I lost my job earlier this year and my mental and physical health deteriorated quite rapidly whilst actively job searching and living off savings.
I had to buy a new boiler and having never been on such a low income and under extreme pressure I took my eye off the budgeting ball.
I’ve never been rich, but always been good with money, grew up in abject poverty and because of this and my cognitive problems I’ve made sure never have credit, pay everything direct debit so it can’t go awry
I’m very rarely overdrawn so this new way of living has completely thrown me and I’ve buried my head in the sand of depression and anxiety.
I wrote up thread that Childminder had charged me incorrectly anyway so it’s not as alarming as first thought, ex is going to help out this month and we have had a talk about his hours. He can’t change them but he’s currently open to discussions about what he can do outside of the constraints of his rota.
Wrt to the house, the terms are very clearly in my favour, the onus is on me to release him from being named on the mortgage, I’m supposed to make regular attempts so I regularly meet lenders who always tell me the same thing ‘computer says no’.

OP posts:
Paleshelter · 02/08/2018 10:42

OP have been reading your thread and just want to say hope things improve soon, you have a lot on your plate. You say there is a tribunal, is that happening soon, must be very stressful. Will there be any financial compensation at the end? Sounds like you have thought of lots of ways to make and save money. Best wishes Flowers

MyDcAreMarvel · 02/08/2018 11:14

Dragon sorry I think it’s hard to get tone in text . I meant I didn’t know if tax credits had told you that you could average it out, rather than accusing you of not being organised.

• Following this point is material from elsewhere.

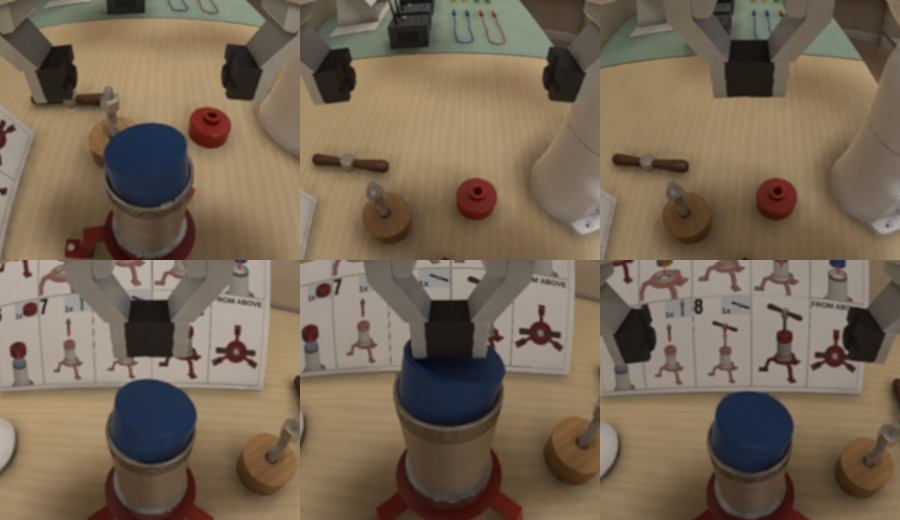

I also have fibro- plus arthritis and a rare condition that has left me almost wheelchair bound. I understand the brain fog and joint pain etc.

To budget I have a bank account with lots of linked accounts do it’s like an online envelope system.

I also use an app called “ spending” its free all it is is like an online notebook of money in and money spent.

We aren’t struggling financially but we have seven children so need to budget.

dragonflyflew · 02/08/2018 13:04

Paleshelter thank you for your kind words. I lost my job in February. Tribunal has been bubbling away since then. It's beyond stressful. No Idea of court date yet ex employers have been given extra time apparently. ..hopefully some financial compensation but who know? They're slippery fuckerz!

MyDcAreMarvel thanks for your response. I did understand. Sorry to hear you have debilitating conditions too, it makes everything so much harder doesn't it?
Seven kids tho!
I'd love to hear more about your online envelope banking system.

I broke my phone and now have a shitty one with very little storage u is shockingly slow so not sure an app Will work for now it It'd be the easiest thing for me!